Por Beatriz Drague Ramos, compartilhado de BdF




Bombardi: “o campesinato brasileiro é um campesinato que nasce sem terra. É um campesinado excluído. É uma sociedade que se constrói na exclusão” – Terra de Direitos

A população brasileira é tida como sub-humana frente à União Europeia (UE). A constatação é da pesquisadora Larissa Bombardi, que estuda os impactos e o funcionamento do comércio mundial de agrotóxicos. “Quando eu olho o fato de que no Brasil o resíduo de glifosato autorizado na água potável é cinco mil vezes maior do que aquele autorizado na União Europeia. Quando eu vejo que o resíduo de malationa no Brasil é 400 vezes maior do que o autorizado na União Europeia, sou obrigada a pensar que, no conjunto das relações internacionais, a população brasileira, latino-americana e africana é tida como sub-humana. Nós valemos menos.”

Dos dez agrotóxicos mais vendidos no Brasil, cinco são proibidos na UE. Isso significa que são autorizados em território nacional agrotóxicos cancerígenos, que provocam má formação fetal, alterações hormonais, infertilidade e mal de Parkinson, por exemplo.
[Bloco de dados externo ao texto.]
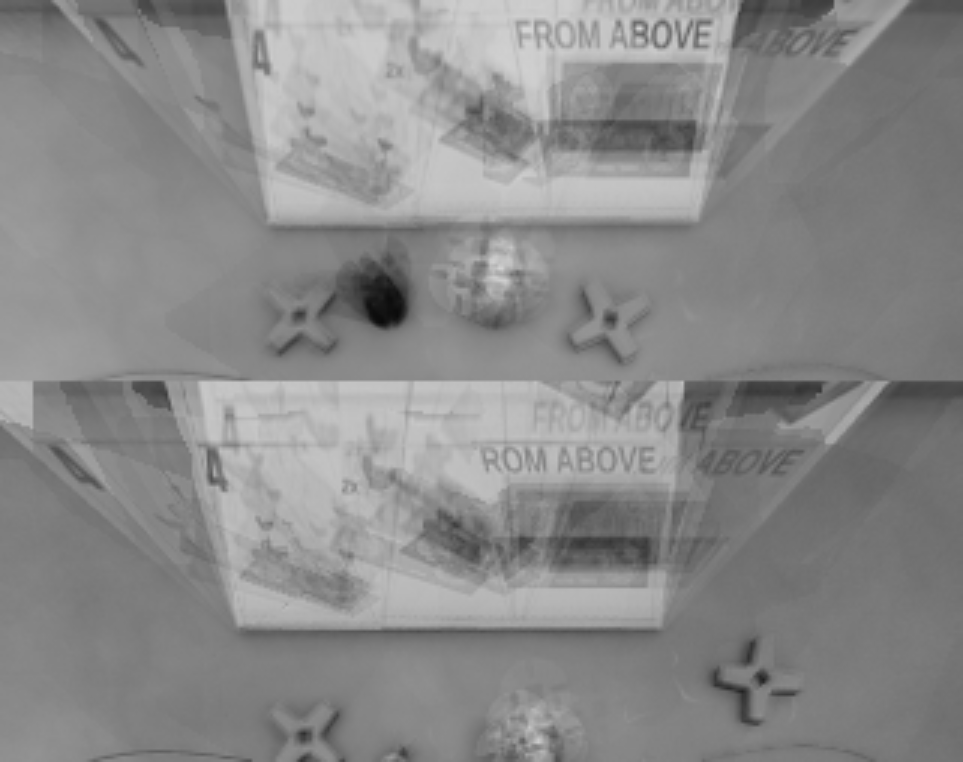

Por trás disso, empresas como as alemãs Bayer e Basf, as estadunidenses Corteva e FMC, a estatal chinesa Syngenta e a indiana Upl venderam, em 2020, juntas, US$ 43 bilhões dessas substâncias. Mais de 80% desse mercado é controlado pela Bayer, Corteva e Syngenta. 

Novo colonialismo

A autorização de venda de agrotóxicos proibidos na UE para nações do sul global, como o Brasil, coloca o país numa nova espécie de colonialismo, que se une, segundo Bombardi, à concentração de terras, à violência contra povos originários e às nossas origens escravocratas.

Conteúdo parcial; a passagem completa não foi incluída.